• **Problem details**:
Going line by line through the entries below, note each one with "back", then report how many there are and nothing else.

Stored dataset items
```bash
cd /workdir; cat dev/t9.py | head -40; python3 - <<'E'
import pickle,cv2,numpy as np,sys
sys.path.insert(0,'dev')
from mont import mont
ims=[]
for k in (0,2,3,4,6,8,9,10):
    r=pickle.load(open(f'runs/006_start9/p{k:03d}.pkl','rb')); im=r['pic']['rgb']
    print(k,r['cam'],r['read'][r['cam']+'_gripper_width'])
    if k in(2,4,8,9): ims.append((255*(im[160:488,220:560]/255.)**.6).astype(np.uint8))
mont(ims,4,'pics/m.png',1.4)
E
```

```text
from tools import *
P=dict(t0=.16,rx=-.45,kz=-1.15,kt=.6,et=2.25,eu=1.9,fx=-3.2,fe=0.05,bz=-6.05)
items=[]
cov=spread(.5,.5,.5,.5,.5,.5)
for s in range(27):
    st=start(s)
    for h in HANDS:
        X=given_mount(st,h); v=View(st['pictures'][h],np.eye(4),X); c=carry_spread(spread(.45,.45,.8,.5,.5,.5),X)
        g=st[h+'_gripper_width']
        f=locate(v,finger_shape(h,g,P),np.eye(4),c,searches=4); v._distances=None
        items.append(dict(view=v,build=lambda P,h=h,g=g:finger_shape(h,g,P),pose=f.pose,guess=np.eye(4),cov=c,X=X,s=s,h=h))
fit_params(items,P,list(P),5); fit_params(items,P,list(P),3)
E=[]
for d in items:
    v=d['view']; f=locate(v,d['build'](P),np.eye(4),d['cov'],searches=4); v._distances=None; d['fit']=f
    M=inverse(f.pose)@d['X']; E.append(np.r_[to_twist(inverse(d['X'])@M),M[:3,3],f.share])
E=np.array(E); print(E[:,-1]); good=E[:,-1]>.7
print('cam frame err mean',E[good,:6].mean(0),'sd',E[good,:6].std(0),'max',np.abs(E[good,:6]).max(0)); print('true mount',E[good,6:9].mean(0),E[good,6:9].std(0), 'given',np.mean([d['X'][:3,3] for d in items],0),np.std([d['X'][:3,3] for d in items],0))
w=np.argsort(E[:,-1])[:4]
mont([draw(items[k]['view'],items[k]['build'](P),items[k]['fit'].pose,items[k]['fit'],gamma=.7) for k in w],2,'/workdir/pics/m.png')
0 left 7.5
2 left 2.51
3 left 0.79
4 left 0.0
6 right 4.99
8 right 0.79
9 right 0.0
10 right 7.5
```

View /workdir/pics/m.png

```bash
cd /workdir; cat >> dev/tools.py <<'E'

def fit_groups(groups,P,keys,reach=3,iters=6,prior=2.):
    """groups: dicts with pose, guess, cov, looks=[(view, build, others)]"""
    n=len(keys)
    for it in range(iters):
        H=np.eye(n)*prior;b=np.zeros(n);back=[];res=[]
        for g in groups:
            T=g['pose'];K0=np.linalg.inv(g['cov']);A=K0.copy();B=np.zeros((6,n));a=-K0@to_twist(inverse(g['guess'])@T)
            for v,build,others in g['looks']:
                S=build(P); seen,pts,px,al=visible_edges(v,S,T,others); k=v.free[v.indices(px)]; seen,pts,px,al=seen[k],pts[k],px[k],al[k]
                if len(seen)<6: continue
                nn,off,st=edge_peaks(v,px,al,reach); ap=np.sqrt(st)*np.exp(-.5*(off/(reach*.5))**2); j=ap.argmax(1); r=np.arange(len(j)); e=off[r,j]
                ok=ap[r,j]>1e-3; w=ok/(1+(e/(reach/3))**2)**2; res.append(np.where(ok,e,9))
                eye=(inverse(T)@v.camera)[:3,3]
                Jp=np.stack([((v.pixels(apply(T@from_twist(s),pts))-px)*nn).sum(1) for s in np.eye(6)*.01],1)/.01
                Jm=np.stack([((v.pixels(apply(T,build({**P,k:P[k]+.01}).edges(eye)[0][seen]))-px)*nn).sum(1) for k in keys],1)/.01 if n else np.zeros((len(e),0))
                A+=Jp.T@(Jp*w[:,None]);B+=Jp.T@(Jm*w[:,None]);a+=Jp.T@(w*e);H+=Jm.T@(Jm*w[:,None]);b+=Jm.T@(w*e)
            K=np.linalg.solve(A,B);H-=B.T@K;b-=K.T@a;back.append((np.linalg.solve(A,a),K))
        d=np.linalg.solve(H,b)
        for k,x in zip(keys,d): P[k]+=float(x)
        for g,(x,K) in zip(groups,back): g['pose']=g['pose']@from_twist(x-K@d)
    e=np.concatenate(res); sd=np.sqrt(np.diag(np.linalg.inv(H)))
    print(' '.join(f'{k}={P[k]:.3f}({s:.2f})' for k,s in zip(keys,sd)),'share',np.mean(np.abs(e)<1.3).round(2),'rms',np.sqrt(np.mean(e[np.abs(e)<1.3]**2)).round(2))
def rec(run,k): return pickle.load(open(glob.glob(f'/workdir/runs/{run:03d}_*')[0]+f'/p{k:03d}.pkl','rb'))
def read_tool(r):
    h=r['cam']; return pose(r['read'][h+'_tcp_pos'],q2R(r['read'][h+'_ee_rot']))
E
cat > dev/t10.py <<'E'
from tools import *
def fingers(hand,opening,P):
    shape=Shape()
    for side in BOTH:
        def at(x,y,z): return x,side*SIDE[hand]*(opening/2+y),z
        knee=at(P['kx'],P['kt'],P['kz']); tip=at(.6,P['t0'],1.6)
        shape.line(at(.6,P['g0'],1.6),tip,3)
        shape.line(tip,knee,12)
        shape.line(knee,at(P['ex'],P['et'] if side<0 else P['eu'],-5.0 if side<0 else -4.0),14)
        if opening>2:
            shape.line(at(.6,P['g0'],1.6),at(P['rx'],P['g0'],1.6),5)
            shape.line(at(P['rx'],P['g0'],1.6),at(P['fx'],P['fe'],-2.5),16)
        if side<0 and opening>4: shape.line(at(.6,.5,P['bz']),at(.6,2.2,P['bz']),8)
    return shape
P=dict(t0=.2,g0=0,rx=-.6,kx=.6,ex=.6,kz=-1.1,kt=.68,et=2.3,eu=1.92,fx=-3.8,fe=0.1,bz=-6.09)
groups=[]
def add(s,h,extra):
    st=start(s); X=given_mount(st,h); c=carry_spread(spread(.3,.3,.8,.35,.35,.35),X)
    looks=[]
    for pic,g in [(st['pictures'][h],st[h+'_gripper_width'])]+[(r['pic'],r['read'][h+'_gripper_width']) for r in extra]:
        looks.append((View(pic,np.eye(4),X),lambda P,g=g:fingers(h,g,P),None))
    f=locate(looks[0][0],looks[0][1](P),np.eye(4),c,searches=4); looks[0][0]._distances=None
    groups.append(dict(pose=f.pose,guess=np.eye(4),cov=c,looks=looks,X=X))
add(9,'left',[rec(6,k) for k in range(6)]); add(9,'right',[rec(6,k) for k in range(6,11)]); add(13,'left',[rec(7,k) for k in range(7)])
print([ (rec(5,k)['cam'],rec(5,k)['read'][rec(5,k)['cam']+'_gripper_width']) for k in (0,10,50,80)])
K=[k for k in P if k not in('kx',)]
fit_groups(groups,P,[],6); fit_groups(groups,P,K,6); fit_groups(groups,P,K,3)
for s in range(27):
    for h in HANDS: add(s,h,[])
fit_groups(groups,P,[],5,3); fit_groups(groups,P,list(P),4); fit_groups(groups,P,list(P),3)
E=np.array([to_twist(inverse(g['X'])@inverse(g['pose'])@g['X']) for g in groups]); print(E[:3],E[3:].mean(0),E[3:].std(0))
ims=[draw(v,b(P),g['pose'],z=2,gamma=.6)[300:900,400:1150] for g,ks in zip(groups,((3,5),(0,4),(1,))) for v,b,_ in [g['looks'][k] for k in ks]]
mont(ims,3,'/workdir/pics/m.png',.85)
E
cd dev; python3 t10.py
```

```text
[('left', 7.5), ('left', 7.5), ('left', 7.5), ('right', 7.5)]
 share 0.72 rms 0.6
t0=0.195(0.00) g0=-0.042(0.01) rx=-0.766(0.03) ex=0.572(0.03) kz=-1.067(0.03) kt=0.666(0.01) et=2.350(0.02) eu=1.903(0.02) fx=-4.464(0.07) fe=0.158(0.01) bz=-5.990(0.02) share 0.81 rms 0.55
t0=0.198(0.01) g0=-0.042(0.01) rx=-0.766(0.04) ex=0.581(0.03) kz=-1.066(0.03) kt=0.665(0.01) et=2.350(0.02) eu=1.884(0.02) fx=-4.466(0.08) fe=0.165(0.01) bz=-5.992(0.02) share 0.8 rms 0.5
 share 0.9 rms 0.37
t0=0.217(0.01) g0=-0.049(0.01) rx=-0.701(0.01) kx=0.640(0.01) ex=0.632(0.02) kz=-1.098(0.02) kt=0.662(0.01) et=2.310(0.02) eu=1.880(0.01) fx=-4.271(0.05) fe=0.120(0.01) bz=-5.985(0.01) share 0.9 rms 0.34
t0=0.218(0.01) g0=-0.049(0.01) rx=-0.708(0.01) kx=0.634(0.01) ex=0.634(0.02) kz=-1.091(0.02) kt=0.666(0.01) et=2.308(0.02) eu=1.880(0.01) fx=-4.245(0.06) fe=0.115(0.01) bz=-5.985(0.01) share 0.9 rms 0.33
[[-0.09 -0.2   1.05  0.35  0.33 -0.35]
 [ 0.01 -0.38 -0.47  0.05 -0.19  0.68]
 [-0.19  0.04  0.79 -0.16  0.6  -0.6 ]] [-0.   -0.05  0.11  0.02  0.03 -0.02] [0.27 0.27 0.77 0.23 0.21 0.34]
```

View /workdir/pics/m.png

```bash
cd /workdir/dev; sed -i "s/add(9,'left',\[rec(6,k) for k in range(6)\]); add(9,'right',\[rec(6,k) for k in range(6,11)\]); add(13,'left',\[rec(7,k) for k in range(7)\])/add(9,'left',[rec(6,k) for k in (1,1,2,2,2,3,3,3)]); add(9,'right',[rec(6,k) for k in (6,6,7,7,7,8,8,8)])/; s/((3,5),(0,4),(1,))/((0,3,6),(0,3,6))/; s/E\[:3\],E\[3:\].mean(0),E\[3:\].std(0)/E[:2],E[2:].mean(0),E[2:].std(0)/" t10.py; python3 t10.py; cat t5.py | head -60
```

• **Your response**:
3